MARISOL RODRIGUEZ, Mision Mujer, proposed recommendations for enhancing public policies and investment in favour of the development of adolescents by introducing positive images, helping develop a life plan, supporting participation and engagement, and promoting “freedom with responsibility”. Also necessary was to prioritize the creation and operation of psychological risk-prevention programmes for adolescents based on life skills, and to promote policies that supported family and school as necessary forums for adolescents’ protection and development.

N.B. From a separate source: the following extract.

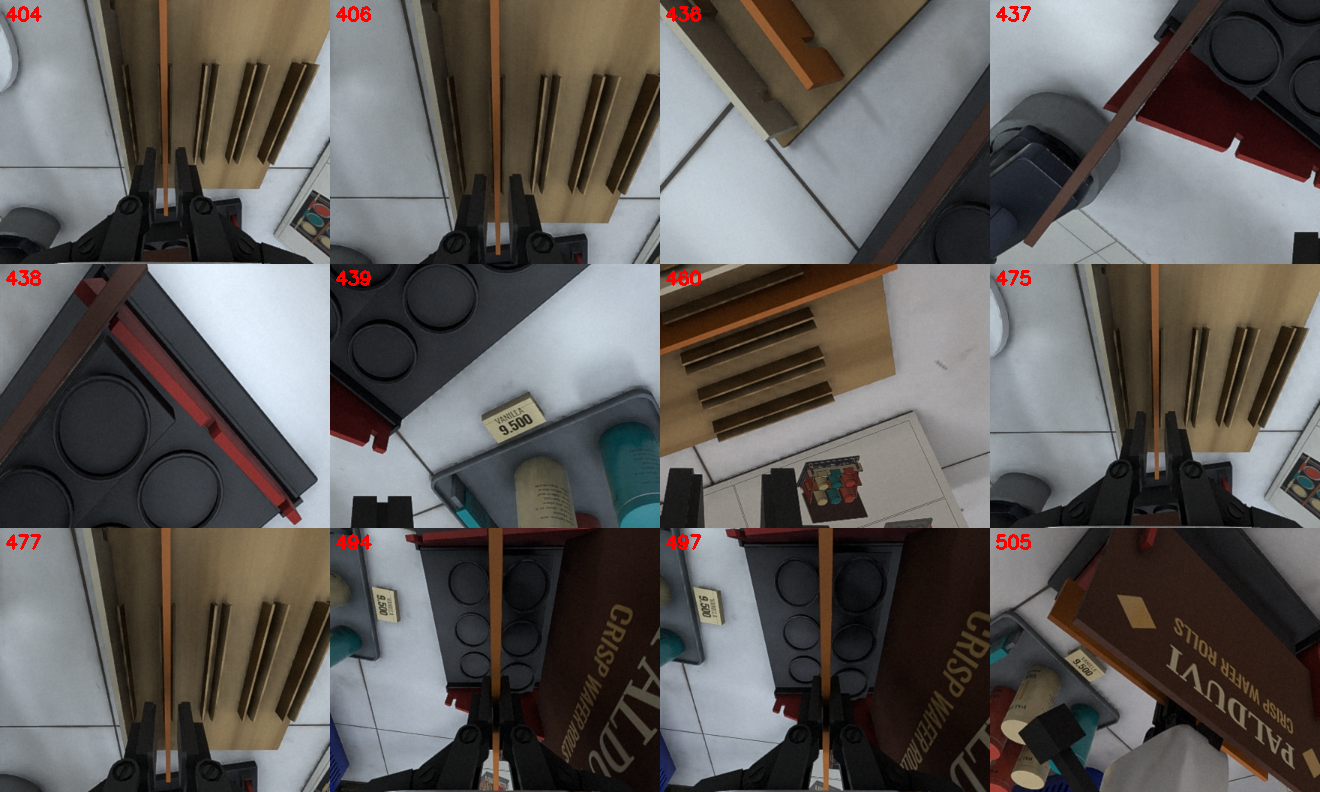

KOEN BÖHM, Rutgers WPF and CHOICE for Youth and Sexuality, described how sexual and reproductive education helped him make better choices in life, while stressing the need to recognize that youth and adolescents were sexually active. "I remember that in high school, I got taught how to put on a condom, got information on STDs, and how to say no to peer pressure," he said, calling on all Member States to make sure that young people received evidence- and rights-based comprehensive sexuality education, both in and out of school, and that social barriers that restricted their access were lifted.